Steady State Intervals
After a good warm-up, ride 10 minutes at a steady effort, keeping your heart rate three to
five beats below your LT heart rate. Recover for 10 minutes, then repeat two more times.
"Once you're comfortable at this level, do two 20-minute steady-state efforts, recovering
for 20 minutes between. Eventually, work up to one 30-minute effort,"suggests Kadlick.
"This is the most effective way to increase power at LT."Up And Down Intervals
These intervals blend LT and VO2 max (your body's ability to process oxygen) training
to simulate the effort you need when racing on a hilly course, where you have to push
beyond your lactate threshold for short surges then clear the acid and recover quickly.
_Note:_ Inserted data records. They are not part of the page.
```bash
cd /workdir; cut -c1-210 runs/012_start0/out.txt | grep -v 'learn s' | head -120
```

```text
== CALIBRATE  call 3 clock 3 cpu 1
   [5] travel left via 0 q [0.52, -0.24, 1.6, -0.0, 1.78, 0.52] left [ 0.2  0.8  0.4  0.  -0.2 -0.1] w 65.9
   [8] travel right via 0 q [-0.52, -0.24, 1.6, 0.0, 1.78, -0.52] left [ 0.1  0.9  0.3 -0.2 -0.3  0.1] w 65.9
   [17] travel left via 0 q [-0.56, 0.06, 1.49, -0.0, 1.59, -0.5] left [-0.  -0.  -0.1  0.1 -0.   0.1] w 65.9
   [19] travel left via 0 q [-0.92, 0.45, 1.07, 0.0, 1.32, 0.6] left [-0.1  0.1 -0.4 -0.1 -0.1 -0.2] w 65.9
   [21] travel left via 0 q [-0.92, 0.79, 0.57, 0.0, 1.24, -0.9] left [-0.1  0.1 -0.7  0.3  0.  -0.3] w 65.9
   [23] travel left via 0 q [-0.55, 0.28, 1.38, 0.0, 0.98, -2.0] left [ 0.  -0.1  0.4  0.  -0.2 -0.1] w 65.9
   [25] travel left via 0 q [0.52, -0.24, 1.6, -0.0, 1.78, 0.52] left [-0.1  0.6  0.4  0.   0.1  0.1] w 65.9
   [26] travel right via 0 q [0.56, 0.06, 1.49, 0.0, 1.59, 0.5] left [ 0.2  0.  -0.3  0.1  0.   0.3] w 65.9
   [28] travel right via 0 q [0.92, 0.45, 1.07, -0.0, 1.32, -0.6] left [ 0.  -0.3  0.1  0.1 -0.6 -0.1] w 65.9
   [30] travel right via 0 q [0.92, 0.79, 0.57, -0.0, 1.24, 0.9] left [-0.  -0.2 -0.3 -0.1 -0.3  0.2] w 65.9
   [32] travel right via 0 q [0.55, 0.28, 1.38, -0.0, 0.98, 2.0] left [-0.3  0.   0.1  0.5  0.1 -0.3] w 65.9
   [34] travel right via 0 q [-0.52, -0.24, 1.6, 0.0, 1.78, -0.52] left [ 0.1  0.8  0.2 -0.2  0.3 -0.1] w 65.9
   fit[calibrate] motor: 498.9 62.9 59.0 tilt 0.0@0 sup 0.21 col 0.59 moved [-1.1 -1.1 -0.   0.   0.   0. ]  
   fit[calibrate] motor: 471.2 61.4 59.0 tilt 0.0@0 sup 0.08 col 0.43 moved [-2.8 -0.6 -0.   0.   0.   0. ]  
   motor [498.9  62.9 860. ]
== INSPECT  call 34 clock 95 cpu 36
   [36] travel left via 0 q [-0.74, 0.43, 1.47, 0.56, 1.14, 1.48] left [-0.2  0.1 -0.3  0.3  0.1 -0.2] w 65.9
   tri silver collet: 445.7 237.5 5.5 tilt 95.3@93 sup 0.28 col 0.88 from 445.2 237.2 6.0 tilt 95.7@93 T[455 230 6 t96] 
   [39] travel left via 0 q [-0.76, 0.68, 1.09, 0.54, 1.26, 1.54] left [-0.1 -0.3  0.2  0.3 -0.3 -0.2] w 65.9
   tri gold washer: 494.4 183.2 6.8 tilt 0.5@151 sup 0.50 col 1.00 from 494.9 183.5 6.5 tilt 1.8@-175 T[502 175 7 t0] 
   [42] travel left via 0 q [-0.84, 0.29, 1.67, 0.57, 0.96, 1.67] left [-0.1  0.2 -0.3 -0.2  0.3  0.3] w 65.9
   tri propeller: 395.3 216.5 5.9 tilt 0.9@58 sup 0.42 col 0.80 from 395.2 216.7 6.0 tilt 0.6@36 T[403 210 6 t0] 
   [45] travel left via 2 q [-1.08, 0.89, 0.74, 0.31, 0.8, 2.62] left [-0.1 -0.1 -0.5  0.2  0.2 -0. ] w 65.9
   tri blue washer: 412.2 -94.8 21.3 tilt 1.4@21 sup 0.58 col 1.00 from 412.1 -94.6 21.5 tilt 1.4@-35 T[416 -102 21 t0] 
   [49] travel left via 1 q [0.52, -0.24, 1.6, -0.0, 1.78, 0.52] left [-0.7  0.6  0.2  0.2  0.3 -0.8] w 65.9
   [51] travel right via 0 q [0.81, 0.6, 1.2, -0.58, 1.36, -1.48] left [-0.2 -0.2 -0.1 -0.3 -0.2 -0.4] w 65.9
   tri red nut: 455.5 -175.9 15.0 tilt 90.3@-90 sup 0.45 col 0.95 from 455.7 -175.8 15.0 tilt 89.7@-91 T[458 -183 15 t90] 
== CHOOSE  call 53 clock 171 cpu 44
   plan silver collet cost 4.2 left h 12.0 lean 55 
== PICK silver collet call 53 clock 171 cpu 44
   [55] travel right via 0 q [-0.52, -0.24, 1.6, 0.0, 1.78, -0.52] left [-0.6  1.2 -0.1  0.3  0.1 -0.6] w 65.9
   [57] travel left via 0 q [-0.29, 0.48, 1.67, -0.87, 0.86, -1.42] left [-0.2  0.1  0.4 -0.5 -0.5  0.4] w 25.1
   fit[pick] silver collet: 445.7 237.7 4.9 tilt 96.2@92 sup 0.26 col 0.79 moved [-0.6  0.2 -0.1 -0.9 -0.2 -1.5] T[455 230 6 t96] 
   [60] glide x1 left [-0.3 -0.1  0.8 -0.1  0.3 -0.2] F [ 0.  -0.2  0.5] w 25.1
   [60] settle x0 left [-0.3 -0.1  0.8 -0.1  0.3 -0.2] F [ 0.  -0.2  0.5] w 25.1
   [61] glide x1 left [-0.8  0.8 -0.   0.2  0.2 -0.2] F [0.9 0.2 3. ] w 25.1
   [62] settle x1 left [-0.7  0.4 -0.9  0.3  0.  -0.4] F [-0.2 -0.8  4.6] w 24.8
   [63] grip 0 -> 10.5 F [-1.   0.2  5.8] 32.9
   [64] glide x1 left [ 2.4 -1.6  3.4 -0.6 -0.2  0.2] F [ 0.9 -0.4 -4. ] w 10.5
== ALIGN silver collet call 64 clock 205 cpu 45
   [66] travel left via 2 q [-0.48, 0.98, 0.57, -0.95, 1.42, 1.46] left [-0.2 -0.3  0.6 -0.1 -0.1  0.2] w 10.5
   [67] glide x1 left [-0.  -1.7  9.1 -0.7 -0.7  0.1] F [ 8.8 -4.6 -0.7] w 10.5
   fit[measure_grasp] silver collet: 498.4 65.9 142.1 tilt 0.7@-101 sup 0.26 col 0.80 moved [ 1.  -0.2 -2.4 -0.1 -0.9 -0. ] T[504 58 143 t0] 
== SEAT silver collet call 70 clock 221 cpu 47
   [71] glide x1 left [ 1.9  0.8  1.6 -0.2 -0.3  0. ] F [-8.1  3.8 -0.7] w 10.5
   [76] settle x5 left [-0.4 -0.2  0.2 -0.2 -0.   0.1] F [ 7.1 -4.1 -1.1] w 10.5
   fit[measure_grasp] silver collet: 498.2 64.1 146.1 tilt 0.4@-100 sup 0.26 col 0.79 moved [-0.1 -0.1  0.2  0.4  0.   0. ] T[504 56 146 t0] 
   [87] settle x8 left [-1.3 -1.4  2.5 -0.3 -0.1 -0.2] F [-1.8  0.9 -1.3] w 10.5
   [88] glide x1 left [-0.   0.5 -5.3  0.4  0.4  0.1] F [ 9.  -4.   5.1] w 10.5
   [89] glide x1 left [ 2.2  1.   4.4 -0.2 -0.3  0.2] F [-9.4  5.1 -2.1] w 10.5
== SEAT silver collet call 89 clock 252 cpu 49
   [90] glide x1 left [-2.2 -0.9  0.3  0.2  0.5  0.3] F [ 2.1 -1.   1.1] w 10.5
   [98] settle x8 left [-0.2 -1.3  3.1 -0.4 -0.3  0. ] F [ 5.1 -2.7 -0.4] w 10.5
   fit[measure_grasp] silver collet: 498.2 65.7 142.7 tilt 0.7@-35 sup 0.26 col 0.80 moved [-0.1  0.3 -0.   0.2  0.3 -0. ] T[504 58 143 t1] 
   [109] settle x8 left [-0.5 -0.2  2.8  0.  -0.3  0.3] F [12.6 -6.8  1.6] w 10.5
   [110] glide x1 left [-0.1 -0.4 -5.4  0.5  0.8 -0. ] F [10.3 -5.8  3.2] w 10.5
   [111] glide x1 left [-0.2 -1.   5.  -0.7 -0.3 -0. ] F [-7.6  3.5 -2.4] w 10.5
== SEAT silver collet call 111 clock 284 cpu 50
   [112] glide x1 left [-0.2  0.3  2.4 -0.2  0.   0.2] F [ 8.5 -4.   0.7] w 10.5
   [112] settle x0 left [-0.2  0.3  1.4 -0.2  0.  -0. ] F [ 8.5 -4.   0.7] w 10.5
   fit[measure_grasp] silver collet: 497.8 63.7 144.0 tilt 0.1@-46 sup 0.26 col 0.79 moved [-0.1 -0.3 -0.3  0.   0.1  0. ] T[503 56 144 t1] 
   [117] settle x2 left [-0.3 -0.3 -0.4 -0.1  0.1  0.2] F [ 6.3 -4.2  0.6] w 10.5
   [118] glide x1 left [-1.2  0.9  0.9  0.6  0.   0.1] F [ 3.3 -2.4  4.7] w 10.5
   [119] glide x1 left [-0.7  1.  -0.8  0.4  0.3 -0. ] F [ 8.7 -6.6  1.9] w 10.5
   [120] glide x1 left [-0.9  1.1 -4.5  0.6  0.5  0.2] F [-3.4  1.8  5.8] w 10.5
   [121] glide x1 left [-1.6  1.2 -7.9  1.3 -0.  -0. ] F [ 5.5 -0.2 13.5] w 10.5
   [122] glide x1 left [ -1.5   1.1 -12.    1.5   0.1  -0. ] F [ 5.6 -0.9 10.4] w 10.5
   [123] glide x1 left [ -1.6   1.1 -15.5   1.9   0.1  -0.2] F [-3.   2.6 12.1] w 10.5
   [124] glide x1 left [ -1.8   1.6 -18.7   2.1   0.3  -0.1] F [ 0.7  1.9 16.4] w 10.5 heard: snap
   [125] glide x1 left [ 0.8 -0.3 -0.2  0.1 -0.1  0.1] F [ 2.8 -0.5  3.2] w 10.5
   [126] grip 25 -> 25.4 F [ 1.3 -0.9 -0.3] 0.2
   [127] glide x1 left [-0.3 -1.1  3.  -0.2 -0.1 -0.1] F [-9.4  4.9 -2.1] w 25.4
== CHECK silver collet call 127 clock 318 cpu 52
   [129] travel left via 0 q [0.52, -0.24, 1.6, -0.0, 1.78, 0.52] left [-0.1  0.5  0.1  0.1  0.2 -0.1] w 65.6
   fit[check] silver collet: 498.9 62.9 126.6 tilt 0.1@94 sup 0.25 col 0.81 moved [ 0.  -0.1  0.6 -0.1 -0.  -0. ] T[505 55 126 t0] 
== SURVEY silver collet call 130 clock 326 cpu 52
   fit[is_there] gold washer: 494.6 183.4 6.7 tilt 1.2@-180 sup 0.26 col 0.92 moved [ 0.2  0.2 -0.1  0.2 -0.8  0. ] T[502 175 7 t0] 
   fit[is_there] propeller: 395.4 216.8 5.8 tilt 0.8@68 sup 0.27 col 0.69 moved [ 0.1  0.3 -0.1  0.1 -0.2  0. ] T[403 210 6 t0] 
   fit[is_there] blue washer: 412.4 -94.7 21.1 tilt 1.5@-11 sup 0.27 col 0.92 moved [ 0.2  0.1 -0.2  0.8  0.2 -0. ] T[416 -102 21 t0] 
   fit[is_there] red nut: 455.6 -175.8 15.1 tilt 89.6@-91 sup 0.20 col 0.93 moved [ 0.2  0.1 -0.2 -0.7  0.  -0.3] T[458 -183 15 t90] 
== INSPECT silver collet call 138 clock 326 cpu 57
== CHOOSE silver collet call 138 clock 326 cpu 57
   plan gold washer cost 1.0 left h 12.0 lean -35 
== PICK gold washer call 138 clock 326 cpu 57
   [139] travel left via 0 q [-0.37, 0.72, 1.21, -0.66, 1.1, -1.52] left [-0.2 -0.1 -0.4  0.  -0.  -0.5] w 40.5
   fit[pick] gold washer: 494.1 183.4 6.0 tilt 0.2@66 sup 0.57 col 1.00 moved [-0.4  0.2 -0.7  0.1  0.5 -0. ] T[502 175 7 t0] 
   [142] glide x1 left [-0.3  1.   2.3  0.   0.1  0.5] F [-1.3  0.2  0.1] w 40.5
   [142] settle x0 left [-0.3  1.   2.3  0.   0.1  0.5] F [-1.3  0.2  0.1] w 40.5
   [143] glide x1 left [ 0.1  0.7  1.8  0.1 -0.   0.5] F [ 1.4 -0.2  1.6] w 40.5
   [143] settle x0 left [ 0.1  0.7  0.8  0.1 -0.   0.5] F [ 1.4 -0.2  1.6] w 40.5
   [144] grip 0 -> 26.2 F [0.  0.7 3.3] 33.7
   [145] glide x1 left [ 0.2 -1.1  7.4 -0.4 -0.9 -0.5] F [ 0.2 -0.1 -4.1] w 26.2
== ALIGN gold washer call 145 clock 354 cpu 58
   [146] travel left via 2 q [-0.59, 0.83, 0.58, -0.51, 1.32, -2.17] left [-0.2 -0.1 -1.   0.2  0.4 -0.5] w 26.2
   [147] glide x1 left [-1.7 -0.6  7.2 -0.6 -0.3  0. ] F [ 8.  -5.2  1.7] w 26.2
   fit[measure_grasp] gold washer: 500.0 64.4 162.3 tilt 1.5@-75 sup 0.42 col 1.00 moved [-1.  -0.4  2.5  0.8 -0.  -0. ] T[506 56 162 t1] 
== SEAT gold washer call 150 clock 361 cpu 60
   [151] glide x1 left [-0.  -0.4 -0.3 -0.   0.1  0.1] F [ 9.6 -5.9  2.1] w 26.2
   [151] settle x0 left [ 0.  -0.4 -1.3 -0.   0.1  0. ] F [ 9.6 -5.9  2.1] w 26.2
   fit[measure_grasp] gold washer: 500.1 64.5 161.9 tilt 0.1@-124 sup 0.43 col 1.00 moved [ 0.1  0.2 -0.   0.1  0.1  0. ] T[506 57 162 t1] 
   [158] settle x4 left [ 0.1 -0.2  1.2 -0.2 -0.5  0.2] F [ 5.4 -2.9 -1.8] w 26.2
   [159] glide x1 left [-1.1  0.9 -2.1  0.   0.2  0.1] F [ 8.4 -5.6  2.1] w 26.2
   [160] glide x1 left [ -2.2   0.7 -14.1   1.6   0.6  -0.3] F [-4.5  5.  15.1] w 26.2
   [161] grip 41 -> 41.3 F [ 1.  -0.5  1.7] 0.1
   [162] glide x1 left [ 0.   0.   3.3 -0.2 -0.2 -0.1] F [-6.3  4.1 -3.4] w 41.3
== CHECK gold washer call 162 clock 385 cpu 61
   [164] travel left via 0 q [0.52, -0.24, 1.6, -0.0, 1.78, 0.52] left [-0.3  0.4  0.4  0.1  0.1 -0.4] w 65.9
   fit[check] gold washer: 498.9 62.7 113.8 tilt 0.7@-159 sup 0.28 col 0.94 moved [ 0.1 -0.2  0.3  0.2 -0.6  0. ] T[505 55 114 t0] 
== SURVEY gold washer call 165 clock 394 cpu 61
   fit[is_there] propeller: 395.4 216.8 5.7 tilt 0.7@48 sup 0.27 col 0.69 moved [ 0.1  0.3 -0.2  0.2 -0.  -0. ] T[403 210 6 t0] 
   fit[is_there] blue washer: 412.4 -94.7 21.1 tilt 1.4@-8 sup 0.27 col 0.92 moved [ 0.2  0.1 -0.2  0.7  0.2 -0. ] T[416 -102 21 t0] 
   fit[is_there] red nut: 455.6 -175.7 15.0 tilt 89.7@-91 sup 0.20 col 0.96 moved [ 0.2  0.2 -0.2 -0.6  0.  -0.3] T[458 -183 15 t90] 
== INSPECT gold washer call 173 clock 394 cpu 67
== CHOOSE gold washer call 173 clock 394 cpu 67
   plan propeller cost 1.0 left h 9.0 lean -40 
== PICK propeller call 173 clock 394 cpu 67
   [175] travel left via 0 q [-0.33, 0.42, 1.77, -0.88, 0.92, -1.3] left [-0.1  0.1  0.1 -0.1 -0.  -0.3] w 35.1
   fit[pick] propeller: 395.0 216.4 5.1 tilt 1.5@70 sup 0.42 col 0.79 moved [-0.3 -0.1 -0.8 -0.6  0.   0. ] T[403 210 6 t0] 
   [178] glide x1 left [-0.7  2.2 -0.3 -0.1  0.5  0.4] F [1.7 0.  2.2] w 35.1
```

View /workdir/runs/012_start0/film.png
First, warm up. Then pick up the pace to your LT heart rate and hold that intensity for
five minutes. Push it to about three to five beats above LT for one to two minutes, then
drop it back down to LT. Continue for a total of three cycles, or about 18 to 20 minutes.
LT Tolerance Intervals
Crit and mountain bike racers need to elevate their ST (suffering threshold) as well as
their LT, because those situations demand pushing past LT and holding it there for
extended bursts over and over. By training at an intensity where your body can't clear the
lactate, you'll boost your ability to keep riding hard in the face of high lactate levels.
After a thorough warm-up, increase your effort to about five beats above your LT heart
rate. Hold it there for two to three minutes. Reduce your effort for 60 to 90 seconds, just
long enough so you feel partially recovered, but not quite ready to go again. Repeat three
times.

***You can find your LT in ANY sport by warming up for 15 minutes and then going as hard as you can in that sport for about 20/30 minutes... your average heart rate for that last 20/30 minutes is pretty close to your LT.